On Jan. 8, Tucsonans will reflect on the mass shooting that occurred two years ago at a local Safeway shopping center where a gunman opened fired into a crowd that had gathered for a congressional event hosted by then-Congresswoman Gabrielle Giffords.
Six were killed and 13 injured, including Giffords, who suffered a bullet wound to the head.
In those two years of recouping, the local community has watched other cities and towns fall victim to similar assaults, such as in Aurora, Colo., where a gunman unloaded into a capacity crowd at a movie theater, or more recently, in Newtown, Conn., where the gunman forcibly entered a school, shooting and killing 20 children and six staff members.
The copycat-like manner in which these mass shootings are occurring has communities making demands of elected officials – though without a single, uniform solution recommended.
Some Democrats, such as Rev. Jesse Jackson, are calling for a ban on certain firearms and increased restrictions on gun buying.
Many Republicans, though hesitant to wholeheartedly support the National Rifle Association’s call for armed guards in all schools, do not think tighter restrictions or bans on assault weapons are a fail-proof solution.
“We had an armed guard in Columbine, we had an assault ban. Neither one of them worked,” said Sen. Lindsey Graham, a South Carolina Republican, who recently appeared on NBC’s “Meet the Press.”
Still, the NRA stands by its statement of introducing armed guards into schools, and has voiced its concern that President Barack Obama’s administration intends to take away citizens’ Second Amendment rights.
“The NRA is not going to let people lose the Second Amendment in this country, which is supported by the overwhelming majority of the American people,” said NRA Vice President Wayne LaPierre.
LaPierre also dismissed the notion that a ban on high capacity magazines and assault weapons would prevent shootings such as those that occurred in Tucson, Aurora, and Newtown.

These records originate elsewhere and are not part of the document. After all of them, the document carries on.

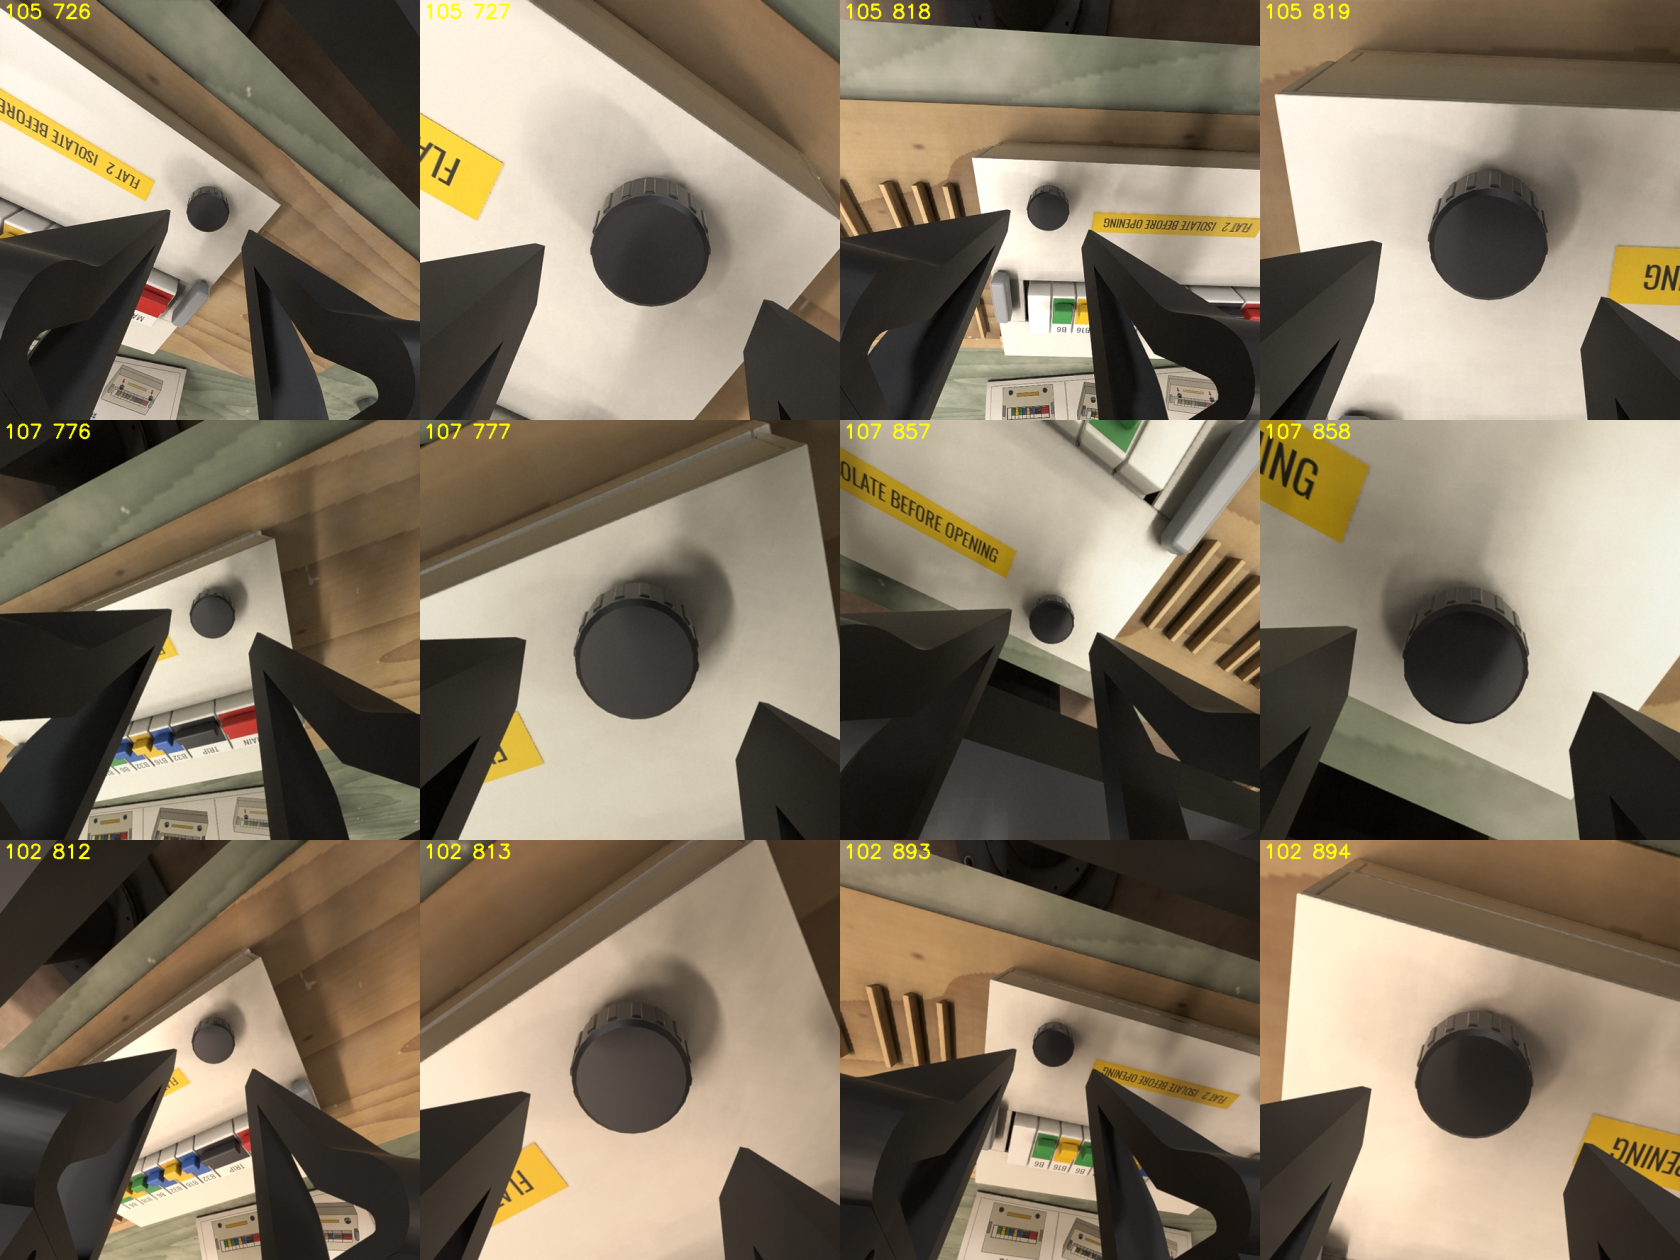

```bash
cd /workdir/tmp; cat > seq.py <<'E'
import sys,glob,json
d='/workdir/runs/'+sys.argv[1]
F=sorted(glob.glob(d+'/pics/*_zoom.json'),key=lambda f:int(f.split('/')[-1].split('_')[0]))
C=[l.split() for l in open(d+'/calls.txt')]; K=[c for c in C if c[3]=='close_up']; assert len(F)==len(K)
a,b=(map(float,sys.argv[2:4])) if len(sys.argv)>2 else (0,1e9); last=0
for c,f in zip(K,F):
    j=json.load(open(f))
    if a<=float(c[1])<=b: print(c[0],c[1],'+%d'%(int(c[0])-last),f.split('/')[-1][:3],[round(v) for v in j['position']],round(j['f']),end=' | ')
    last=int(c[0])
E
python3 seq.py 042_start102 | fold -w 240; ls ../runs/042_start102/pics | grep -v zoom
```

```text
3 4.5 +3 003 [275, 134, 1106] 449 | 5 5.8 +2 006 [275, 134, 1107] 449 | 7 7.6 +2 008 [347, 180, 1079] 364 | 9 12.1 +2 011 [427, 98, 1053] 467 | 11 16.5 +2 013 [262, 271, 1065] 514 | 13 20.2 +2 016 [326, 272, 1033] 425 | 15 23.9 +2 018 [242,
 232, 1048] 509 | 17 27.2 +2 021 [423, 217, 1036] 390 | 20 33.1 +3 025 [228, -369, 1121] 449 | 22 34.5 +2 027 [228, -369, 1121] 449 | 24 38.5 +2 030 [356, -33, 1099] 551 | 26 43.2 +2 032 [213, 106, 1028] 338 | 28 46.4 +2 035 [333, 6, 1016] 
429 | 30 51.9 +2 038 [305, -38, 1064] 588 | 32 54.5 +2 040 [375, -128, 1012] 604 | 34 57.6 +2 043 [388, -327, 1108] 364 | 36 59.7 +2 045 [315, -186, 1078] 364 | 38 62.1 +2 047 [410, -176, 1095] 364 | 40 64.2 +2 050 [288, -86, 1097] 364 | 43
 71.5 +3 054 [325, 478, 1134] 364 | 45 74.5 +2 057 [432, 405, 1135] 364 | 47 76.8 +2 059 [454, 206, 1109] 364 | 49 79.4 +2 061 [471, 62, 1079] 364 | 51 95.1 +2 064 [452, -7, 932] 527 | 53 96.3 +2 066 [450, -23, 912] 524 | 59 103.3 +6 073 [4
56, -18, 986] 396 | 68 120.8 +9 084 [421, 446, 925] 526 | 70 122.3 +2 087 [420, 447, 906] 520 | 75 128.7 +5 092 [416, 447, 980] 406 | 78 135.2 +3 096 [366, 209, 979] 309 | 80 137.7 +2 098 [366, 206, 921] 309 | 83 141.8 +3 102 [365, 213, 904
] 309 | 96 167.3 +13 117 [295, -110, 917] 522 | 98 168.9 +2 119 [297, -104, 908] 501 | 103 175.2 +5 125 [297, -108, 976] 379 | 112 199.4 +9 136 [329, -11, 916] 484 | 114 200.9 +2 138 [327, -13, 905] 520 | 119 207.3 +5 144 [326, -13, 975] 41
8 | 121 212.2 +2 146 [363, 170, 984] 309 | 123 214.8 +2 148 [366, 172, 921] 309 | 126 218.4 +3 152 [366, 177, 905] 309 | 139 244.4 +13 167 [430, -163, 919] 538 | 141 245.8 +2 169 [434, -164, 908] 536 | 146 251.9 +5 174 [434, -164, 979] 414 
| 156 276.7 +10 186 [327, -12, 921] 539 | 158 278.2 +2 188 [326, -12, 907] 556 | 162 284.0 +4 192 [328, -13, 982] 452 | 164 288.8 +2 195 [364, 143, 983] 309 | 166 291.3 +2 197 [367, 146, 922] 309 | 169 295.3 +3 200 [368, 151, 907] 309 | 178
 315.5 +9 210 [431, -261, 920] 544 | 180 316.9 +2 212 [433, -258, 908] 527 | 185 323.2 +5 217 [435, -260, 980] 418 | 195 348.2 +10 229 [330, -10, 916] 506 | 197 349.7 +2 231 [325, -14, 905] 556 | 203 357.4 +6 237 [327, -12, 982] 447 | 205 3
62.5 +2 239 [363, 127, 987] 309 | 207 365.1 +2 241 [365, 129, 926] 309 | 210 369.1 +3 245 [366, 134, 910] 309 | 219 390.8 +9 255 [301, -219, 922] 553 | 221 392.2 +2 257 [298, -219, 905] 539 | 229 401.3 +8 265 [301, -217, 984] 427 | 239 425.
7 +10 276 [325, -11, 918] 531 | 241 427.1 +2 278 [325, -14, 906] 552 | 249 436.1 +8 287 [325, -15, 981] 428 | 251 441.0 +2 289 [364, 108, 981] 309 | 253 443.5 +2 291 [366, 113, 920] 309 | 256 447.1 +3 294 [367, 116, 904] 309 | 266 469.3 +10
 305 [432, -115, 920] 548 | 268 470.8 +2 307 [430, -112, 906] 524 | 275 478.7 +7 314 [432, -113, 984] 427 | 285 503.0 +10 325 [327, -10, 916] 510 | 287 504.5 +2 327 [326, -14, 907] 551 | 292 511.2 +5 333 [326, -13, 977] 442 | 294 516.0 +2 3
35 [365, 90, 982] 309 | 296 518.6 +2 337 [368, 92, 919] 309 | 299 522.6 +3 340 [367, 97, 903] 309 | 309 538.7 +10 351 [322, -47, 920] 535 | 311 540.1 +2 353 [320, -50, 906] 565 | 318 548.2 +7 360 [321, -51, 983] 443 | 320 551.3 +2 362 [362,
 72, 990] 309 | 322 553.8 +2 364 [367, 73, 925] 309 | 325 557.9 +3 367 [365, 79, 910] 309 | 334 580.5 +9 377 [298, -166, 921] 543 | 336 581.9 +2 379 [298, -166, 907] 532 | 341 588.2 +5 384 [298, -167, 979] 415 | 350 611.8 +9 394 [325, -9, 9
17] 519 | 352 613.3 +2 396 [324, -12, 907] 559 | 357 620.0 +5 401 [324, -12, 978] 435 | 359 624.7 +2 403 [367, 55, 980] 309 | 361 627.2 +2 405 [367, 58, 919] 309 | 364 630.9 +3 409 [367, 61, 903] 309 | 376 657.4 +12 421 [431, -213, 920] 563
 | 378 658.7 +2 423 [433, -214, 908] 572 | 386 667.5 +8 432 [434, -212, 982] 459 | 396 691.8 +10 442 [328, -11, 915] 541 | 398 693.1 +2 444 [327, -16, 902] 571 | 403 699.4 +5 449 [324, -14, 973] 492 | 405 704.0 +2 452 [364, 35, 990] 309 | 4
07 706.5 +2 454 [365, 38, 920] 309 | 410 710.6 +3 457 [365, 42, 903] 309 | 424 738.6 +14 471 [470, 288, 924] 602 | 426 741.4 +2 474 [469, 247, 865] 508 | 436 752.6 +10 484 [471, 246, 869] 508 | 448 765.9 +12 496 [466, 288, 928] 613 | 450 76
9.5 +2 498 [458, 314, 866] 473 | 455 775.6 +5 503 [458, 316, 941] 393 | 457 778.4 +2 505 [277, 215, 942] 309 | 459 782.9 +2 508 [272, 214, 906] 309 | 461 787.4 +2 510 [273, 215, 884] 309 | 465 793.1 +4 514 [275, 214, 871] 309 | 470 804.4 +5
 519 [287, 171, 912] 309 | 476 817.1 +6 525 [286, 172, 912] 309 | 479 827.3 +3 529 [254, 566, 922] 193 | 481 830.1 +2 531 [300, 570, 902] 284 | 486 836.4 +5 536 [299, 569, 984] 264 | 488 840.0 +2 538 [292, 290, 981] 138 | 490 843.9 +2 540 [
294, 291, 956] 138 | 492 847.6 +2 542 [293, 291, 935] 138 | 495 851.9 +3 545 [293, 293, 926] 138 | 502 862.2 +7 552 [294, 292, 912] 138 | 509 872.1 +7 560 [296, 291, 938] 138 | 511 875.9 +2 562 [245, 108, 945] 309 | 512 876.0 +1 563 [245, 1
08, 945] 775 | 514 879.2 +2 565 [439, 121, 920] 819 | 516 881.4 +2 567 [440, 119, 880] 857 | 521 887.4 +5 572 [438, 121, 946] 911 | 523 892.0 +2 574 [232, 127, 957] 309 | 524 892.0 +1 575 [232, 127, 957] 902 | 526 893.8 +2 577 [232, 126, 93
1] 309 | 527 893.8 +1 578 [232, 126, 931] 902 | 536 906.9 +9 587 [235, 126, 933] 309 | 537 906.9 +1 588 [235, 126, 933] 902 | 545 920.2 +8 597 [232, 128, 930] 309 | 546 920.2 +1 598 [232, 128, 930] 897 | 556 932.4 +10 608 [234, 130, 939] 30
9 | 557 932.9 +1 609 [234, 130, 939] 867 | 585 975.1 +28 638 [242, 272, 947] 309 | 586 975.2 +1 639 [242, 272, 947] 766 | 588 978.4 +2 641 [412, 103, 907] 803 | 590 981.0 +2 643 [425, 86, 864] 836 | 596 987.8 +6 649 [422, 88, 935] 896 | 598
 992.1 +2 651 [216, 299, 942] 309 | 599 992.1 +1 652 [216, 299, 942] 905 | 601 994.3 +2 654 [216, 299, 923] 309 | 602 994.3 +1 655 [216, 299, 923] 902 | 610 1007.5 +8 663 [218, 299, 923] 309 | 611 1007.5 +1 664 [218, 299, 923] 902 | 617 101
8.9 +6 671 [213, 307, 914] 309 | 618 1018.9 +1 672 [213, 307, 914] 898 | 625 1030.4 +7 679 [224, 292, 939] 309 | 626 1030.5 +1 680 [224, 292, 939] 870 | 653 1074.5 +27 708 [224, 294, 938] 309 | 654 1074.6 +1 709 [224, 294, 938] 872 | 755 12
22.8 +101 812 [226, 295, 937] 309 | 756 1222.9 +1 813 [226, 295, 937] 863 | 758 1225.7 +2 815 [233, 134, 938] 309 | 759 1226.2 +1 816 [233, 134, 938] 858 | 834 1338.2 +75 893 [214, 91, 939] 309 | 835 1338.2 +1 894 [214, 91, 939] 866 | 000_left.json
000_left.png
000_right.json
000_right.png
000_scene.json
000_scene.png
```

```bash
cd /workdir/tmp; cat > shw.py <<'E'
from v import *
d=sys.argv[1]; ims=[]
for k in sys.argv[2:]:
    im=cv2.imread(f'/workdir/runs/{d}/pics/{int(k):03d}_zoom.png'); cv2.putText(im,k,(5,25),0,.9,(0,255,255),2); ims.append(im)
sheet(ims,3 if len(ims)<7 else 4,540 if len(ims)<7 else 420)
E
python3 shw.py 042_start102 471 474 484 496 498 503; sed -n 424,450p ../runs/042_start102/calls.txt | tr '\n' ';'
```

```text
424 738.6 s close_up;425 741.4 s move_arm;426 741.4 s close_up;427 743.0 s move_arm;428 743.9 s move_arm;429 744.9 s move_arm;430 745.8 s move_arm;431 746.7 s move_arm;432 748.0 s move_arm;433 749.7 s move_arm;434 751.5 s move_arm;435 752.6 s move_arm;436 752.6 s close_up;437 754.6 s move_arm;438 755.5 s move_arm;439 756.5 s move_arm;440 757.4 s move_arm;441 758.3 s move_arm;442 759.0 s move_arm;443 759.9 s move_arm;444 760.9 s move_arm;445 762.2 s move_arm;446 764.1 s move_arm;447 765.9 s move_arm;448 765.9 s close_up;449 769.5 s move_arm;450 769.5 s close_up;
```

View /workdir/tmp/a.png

Mark Kelly, husband to the still-recovering Giffords, was among the first to voice his displeasure with the NRA’s position, which was announced about a week after the Newtown shooting.
“Gabby and I are extremely disappointed by the NRA’s defiant and delayed response to the massacre of 20 children and six adults at Sandy Hook Elementary School,” Kelly said in a statement. “The NRA could have chosen to be a voice for the vast majority of its own members who want common-sense, reasonable safeguards on deadly firearms, but instead it chose to defend extreme pro-gun positions that aren’t even popular among the law-abiding gun owners it represents.”
District 2 Congressman Ron Barber, one of those injured in the Jan. 8 shooting in Tucson, recently weighed in on the matter, stressing the importance of addressing mental health issues in conjunction with tighter gun laws.
“We must not wait any longer to address this crisis,” he said. “But, we must also recognize that these issues are not the only pieces in a complex problem to which there is no single answer. Untreated serious mental illness and access to weapons with heavy firepower are the underlying causes in a number of these violent incidents.”
With the number of varying opinions of the nation’s lawmakers, some gun owners, out of fear of a complete ban, are stocking up on weapons and ammunition.
Local and national gun and ammunition shops, as a result, are struggling to keep ammunition in stock.
The controversial nature of the issue is expected to manifest this week at the Pima County Fairgrounds, where the Crossroads Gun Show takes place on Jan. 5-6, and where gun supporters, as well as protestors, are expected to be in high attendance.
Following the Newtown shootings, President Obama appointed Vice President Joe Biden to lead reform efforts.